Harald Brüssow. Microb Biotechnol. 2022 May.

Abstract

The COVID-19 pandemic goes into its third year and the world population is longing for an end to the pandemic. Computer simulations of the future development of the pandemic have wide error margins and predictions on the evolution of new viral variants of SARS-CoV-2 are uncertain. It is thus tempting to look into the development of historical viral respiratory pandemics for insight into the dynamic of pandemics. The Spanish flu pandemic of 1918 caused by the influenza virus H1N1 can here serve as a potential model case. Epidemiological observations on the shift of influenza mortality from very young and old subjects to high mortality in young adults delimitate the pandemic phase of the Spanish flu from 1918 to 1920. The identification and sequencing of the Spanish flu agent allowed following the H1N1 influenza virus after the acute pandemic phase. During the 1920s H1N1 influenza virus epidemics with substantial mortality were still observed. As late as 1951, H1N1 strains of high virulence evolved but remained geographically limited.
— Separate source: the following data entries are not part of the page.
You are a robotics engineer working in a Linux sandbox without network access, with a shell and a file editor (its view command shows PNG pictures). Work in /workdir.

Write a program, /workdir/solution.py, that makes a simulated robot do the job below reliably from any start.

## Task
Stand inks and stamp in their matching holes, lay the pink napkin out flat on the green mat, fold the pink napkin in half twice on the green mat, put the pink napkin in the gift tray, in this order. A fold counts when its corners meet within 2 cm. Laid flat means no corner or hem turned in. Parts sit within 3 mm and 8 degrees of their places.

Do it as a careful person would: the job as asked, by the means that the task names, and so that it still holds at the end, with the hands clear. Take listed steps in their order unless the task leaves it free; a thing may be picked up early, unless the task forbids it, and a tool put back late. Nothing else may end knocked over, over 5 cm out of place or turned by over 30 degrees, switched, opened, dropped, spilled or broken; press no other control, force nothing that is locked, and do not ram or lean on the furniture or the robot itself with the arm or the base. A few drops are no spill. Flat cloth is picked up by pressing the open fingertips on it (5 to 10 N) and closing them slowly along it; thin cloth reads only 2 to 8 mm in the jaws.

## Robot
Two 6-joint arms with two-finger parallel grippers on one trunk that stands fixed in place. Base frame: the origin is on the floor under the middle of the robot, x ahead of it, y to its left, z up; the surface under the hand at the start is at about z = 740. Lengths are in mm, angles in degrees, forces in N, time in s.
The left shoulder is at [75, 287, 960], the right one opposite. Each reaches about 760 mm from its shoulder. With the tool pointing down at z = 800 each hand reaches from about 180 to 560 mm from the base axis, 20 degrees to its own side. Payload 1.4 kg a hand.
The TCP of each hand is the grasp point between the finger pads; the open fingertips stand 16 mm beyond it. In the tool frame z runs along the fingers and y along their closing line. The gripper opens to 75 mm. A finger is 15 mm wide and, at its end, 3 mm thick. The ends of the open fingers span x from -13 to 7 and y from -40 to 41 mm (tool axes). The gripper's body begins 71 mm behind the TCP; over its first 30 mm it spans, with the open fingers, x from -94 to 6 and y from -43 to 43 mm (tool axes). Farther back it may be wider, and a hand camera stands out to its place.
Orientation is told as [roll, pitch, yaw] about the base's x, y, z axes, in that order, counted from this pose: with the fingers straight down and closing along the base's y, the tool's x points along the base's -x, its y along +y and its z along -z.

Until 1957, the H1N1 virus evolved by accumulation of mutations ('antigenic drift') and some intratypic reassortment. H1N1 viruses were then replaced by the pandemic H2N2 influenza virus from 1957, which was in 1968 replaced by the pandemic H3N2 influenza virus; both viruses were descendants from the Spanish flu agent but showed the exchange of entire gene segments ('antigenic shift'). In 1977, H1N1 reappeared from an unknown source but caused only mild disease. However, H1N1 achieved again circulation in the human population and is now together with the H3N2 influenza virus an agent of seasonal influenza winter epidemics.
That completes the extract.